I knew I was going to get it when I got in the next day.
The shame
I’ve made errors in headlines before. I’ve misspelled a hockey player’s name, gotten a football player’s position wrong, and gotten the entire point of a story backwards, all in headlines of 50pt and bigger.
But to get a factual error onto Page 1, above the fold, that oh-so-valuable piece of real estate that people paid far more than you spend hours agonizing over in order to maximize sales and push important news to readers …
You just want to crawl into a hole and die.
As a copy editor, your name doesn’t appear anywhere near your error. On one hand, that means your screwup can remain a private shame, your public reputation (if such a thing exists) untouched by your obvious failure. On the other hand, it means that the person whose name is closest to the mistake – the writer – gets the blame for your mistake.
The anger directed toward that reporter is amplified in the reporter’s anger toward the copy editor. And while such errors are forgiven by professionals, they are not forgotten if they pile up. This isn’t the first time I’ve screwed up a Kevin Dougherty story, and it probably won’t be the last. I’m lucky he’s a professional and doesn’t take it personally.
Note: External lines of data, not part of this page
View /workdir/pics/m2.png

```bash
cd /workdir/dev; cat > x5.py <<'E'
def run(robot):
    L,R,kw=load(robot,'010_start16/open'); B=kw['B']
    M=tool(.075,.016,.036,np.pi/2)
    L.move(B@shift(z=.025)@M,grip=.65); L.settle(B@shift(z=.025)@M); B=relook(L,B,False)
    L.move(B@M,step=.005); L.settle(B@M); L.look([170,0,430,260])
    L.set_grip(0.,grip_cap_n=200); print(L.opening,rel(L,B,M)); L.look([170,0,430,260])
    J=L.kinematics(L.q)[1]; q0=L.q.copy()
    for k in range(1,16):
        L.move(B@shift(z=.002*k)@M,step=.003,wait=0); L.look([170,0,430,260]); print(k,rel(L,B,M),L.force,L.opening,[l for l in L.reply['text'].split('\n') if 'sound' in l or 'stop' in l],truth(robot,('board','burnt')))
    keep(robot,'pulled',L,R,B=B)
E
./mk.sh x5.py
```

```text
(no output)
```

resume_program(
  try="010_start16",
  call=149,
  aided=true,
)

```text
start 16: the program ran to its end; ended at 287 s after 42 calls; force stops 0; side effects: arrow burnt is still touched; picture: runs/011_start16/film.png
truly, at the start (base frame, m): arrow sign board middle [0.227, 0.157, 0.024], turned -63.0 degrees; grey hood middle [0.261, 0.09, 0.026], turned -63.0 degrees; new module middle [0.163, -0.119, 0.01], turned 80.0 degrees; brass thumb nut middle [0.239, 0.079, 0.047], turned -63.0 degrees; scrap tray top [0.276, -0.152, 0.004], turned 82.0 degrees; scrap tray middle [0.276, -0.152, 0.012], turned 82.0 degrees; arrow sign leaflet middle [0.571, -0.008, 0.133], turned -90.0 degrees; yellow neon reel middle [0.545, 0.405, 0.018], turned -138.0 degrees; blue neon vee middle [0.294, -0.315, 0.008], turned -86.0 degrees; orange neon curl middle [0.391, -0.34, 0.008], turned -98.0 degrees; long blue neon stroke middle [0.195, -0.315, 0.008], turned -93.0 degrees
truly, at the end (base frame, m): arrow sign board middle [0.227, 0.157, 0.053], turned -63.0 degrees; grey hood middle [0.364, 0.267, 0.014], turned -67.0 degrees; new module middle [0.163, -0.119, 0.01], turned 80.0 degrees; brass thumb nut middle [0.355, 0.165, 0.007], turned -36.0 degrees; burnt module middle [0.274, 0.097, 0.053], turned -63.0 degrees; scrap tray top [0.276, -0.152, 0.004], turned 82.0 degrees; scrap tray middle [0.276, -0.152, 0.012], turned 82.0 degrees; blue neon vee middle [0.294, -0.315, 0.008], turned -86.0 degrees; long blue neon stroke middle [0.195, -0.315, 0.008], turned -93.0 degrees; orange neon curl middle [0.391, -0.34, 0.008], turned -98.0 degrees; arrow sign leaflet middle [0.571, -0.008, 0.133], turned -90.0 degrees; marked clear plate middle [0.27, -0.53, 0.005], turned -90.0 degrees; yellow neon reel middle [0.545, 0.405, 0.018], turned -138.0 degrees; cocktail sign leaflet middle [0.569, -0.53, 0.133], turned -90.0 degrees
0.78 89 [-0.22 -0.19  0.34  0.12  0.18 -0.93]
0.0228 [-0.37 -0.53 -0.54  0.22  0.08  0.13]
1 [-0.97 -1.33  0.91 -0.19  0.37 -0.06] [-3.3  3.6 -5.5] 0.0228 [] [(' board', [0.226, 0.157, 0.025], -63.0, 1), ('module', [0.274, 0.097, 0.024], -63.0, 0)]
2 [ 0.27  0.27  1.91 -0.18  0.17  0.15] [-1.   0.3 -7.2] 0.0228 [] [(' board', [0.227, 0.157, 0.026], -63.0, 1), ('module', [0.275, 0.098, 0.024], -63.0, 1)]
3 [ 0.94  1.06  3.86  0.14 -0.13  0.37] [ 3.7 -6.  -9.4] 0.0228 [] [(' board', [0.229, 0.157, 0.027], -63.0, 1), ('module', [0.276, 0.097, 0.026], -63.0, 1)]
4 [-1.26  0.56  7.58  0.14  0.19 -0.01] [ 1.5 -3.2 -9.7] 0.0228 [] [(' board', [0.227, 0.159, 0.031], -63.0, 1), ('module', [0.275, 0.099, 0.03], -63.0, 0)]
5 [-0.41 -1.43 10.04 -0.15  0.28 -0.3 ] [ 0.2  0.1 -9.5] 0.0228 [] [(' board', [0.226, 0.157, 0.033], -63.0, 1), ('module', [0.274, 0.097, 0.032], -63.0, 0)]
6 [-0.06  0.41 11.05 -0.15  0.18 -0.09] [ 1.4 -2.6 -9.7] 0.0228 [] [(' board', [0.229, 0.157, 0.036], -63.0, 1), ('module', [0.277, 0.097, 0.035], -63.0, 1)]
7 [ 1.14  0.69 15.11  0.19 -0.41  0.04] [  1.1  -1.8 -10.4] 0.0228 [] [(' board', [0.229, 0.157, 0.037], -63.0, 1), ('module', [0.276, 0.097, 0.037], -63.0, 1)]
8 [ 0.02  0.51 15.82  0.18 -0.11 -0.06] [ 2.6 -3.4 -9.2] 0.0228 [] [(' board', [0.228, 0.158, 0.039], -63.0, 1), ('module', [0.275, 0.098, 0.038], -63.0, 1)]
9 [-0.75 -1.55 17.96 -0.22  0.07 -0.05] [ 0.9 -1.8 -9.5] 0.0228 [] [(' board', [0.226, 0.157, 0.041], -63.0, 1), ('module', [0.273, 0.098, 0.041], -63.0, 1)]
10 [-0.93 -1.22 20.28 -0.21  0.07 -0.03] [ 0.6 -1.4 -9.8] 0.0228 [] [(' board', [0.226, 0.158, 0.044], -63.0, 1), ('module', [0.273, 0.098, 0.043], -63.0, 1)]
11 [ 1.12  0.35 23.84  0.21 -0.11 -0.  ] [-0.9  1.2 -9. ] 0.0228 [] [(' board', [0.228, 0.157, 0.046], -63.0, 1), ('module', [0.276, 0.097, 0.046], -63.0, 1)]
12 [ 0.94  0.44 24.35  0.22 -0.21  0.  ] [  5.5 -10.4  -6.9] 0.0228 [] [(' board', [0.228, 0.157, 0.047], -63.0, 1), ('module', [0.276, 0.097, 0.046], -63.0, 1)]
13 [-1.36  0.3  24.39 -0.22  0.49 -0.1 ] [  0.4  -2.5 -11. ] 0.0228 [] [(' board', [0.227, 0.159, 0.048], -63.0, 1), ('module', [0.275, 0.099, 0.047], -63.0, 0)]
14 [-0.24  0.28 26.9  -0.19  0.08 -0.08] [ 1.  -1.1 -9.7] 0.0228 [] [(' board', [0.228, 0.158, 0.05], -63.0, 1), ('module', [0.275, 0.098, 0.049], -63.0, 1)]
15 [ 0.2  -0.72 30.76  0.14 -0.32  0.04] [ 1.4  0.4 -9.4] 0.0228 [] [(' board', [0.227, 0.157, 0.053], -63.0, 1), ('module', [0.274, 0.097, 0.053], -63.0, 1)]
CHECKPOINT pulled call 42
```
Still, mistakes like these remain as small stains to your reputation within the newsroom, stains it could take years to clean off.
It took months before a running gag based on getting that hockey player’s name wrong finally wore off.
The next day
My coworkers were merciful. Some couldn’t make fun of me simply because they saw the page before it was typeset and they didn’t spot the error. Others fully understood the mixup, and had done far worse in the past.
The lack of a response online (customarily tagged with #fail) reinforced the idea that the mistake was not a major one, not that it made me feel any better about it.
My boss walked over and told me half-jokingly that my punishment was that I couldn’t complain of lousy copy editing by others for a week. It seems only fair.
Since I’ve made fun of others’ mistakes here, I figured it would be dishonest of me not to confess my own.
It’s cathartic to confess one’s sins publicly. And will serve as incentive to prevent such errors in the future.
Perhaps it should be standard policy for journalists who make errors to have to own up to them publicly on their blogs. Maybe that would make them less common.
Or, I suppose, if you wanted them to get off easy, you could just make them walk the plank.
You, sir, are a real gentleman.
Great read.
We still love you. ;)
Have a nice day!
I still love you and think you do a great job at the office. Mother’s Day tommorow, you owe me.
After the confession, you now qualify for communion.
I too, having heard radio reports of the press conference, told people I bumped into that it was an oil-company that the card “belonged” to, rather than it being the “issuer”. I guess the radio reporter I heard was not clear.
The fact that it dealt with Petro-Can must have meme’d itself into your brain and bumped BCIA. No biggie (though I can understand your worries) as who issues the card is secondary; the breach of ethics was him using the card in the first place while sitting as an MNA.
We’ve all been there. You know, while typing, we hit the wrong letter and immediately feel the mistake in our fingers, our hands, our heads. It was an honest mistake, and your are big enough to admit it. That’s enough for me.
Sorry for the typo. I meant YOU ARE big enough to admit it (not your are – this mistake thing might be contagious!!!).
Shit happens.
At least you have the guts to write this up on your blog.
I wonder if it had Charest and company staying up all night trying to locate this oil company you wrote of. That would have been worth the error.
Don’t worry about it. You’re human – we all make mistakes. Pobody’s Nerfect.